"Being good is good for business."
Penyataan milik Anita Roddick, founder The Body Shop, sebuah produk perawatan tubuh dan kecantikan, ini selalu menarik untuk dikutip dalam menjelaskan isu keberlanjutan praktik bisnis (sustainable business). Apa yang dimaksud dengan praktik bisnis yang berkelanjutan?
Kita dapat dengan mudah menemukan berbagai versi jawaban lewat Google. Pada umumnya, bisnis yang berkelanjutan diartikan sebagai sebuah praktik bisnis yang mampu memberikan dampak yang baik/positif bagi perusahaan itu sendiri (profit), serta masyarakat (people) dan lingkungan (planet).
Bahkan, di Indonesia sendiri, sebagai bentuk apresiasi, ada ajang penghargaan khusus yang diberikan kepada perusahaan yang menjalankan praktik bisnis berkelanjutan, yaitu Sustainable Business Awards (SBA).
Lalu, apakah perusahaan itu (benar-benar) mampu memberikan dampak positif bagi masyarakat dan lingkungan di sekitarnya?
Layaknya prinsip ekonomi, bisnis dipandang sebagai sebuah aktivitas bermodal sumber daya terbatas namun dapat menghasilkan keuntungan yang sebesar-besarnya.
Dengan tujuan yang 'tampak' sederhana tersebut, keuntungan yang besar dapat dicapai dengan segala cara tanpa memikirkan dampak yang ditimbulkan.

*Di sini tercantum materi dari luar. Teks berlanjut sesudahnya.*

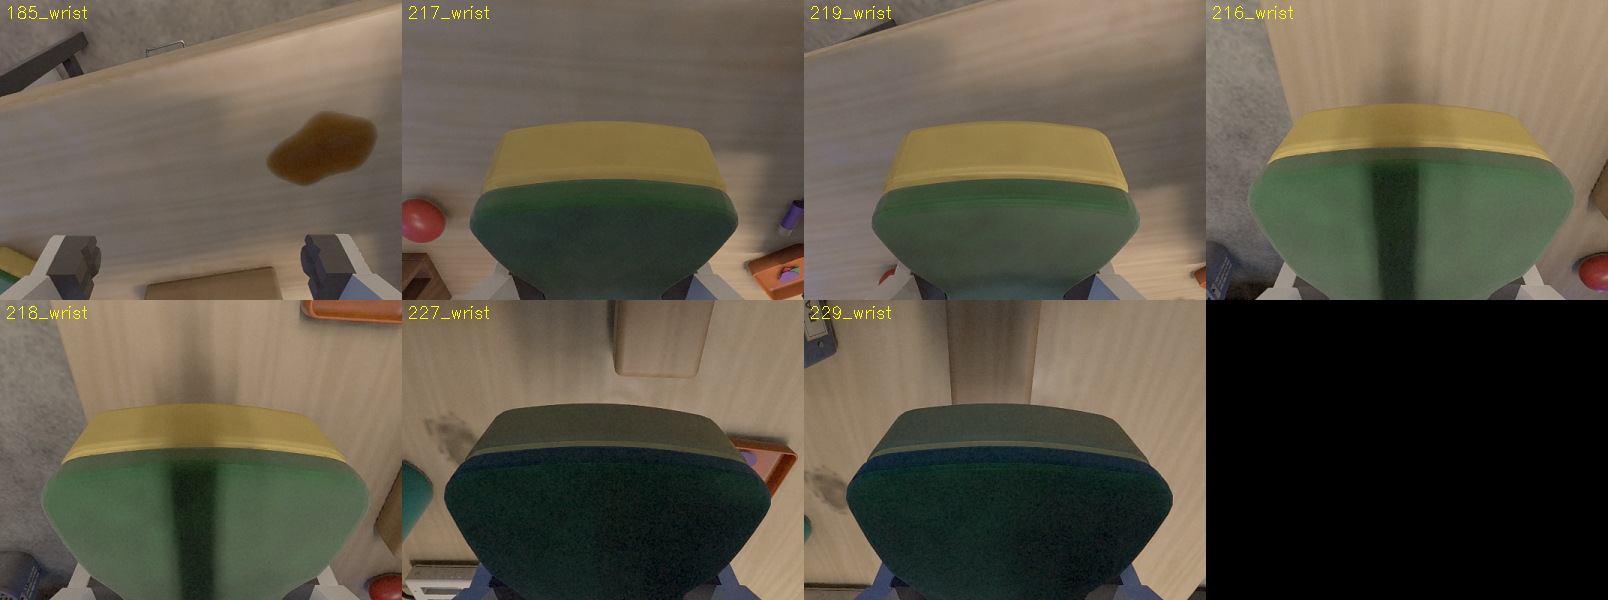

Walaupun demikian, semuanya akan kembali lagi pada tujuan (purpose) dan nilai (value) yang dianut oleh suatu perusahaan dalam menjalankan bisnisnya.
Sampai di sini, saya membebaskan pembaca untuk mempunyai bayangan atau theatre of mind sendiri terkait praktik bisnis yang dijalankan oleh berbagai perusahaan, baik lokal maupun internasional, yang ada di Indonesia. Pembaca bisa mengambil contoh di lapangan, praktik bisnis yang sangat negatif namun bisa juga yang sangat positif sekalipun.
Perusahaan memang dipandang sebagai sebuah entitas yang mampu membuka lapangan pekerjaan, meningkatkan kesejahteraan, dan menggerakkan roda perekonomian.
Sehingga, keberadaannya dinilai sangat penting dalam pembangunan nasional di suatu negara. Walaupun terbukti berkontribusi besar, tetap akan muncul pertanyaan yang sama dan berulang, "Bagaimana perusahaan 'bertingkah laku' dalam mengolah sumber daya? Bagaimana perusahaan itu mengelola dampak bisnis yang ditimbulkannya?"
Di Indonesia sendiri, selain Undang-Undang No.32 tahun 2009 tentang Perlindungan dan Pengelolaan Lingkungan Hidup dan Undang-Undang No.40 tahun 2007 tentang Perseroan Terbatas, dua pertanyaan di atas juga dapat dijawab dengan 'ISO 26000, Guidance on social responsibility', sebuah panduan yang menjawab tantangan dan isu tanggung jawab sosial perusahaan (Corporate Social Responsibility/CSR).
ISO 26000 merupakan suatu standar yang memuat panduan perilaku bertanggung jawab sosial bagi organisasi untuk berkontribusi terhadap pembangunan berkelanjutan. Pedoman ini terdiri dari tujuh subjek inti tanggung jawab sosial organisasi, yaitu (1) tata kelola organisasi, (2) hak asasi manusia, (3) praktik ketenagakerjaan, (4) lingkungan, (5) prosedur operasi yang wajar, (6) isu konsumen, dan (7) pelibatan dan pengembangan masyarakat.